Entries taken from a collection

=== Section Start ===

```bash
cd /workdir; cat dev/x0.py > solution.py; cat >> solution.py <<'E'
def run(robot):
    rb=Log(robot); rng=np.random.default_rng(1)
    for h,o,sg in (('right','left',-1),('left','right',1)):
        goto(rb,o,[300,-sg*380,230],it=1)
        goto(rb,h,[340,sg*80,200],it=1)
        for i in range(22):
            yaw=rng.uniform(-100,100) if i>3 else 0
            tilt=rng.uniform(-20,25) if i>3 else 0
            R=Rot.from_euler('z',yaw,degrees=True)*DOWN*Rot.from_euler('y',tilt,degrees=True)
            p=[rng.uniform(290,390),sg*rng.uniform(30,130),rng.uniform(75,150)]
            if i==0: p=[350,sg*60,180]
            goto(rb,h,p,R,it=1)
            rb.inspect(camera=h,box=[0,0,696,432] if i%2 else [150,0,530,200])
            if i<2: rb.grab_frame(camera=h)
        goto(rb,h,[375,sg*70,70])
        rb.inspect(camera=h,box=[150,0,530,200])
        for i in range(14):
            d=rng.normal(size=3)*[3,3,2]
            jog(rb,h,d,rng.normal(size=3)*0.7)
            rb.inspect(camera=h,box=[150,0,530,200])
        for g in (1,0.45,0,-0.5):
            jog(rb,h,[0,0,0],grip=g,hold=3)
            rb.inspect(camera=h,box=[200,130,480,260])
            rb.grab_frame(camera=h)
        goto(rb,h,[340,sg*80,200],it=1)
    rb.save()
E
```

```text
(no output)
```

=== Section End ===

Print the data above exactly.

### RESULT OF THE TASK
```bash
cd /workdir; cat dev/x0.py > solution.py; cat >> solution.py <<'E'
def run(robot):
    rb=Log(robot); rng=np.random.default_rng(1)
    for h,o,sg in (('right','left',-1),('left','right',1)):
        goto(rb,o,[300,-sg*380,230],it=1)
        goto(rb,h,[340,sg*80,200],it=1)
        for i in range(22):
            yaw=rng.uniform(-100,100) if i>3 else 0
            tilt=rng.uniform(-20,25) if i>3 else 0
            R=Rot.from_euler('z',yaw,degrees=True)*DOWN*Rot.from_euler('y',tilt,degrees=True)
            p=[rng.uniform(290,390),sg*rng.uniform(30,130),rng.uniform(75,150)]
            if i==0: p=[350,sg*60,180]
            goto(rb,h,p,R,it=1)
            rb.inspect(camera=h,box=[0,0,696,432] if i%2 else [150,0,530,200])
            if i<2: rb.grab_frame(camera=h)
        goto(rb,h,[375,sg*70,70])
        rb.inspect(camera=h,box=[150,0,530,200])
        for i in range(14):
            d=rng.normal(size=3)*[3,3,2]
            jog(rb,h,d,rng.normal(size=3)*0.7)
            rb.inspect(camera=h,box=[150,0,530,200])
        for g in (1,0.45,0,-0.5):
            jog(rb,h,[0,0,0],grip=g,hold=3)
            rb.inspect(camera=h,box=[200,130,480,260])
            rb.grab_frame(camera=h)
        goto(rb,h,[340,sg*80,200],it=1)
    rb.save()
E
```

```text
(no output)
```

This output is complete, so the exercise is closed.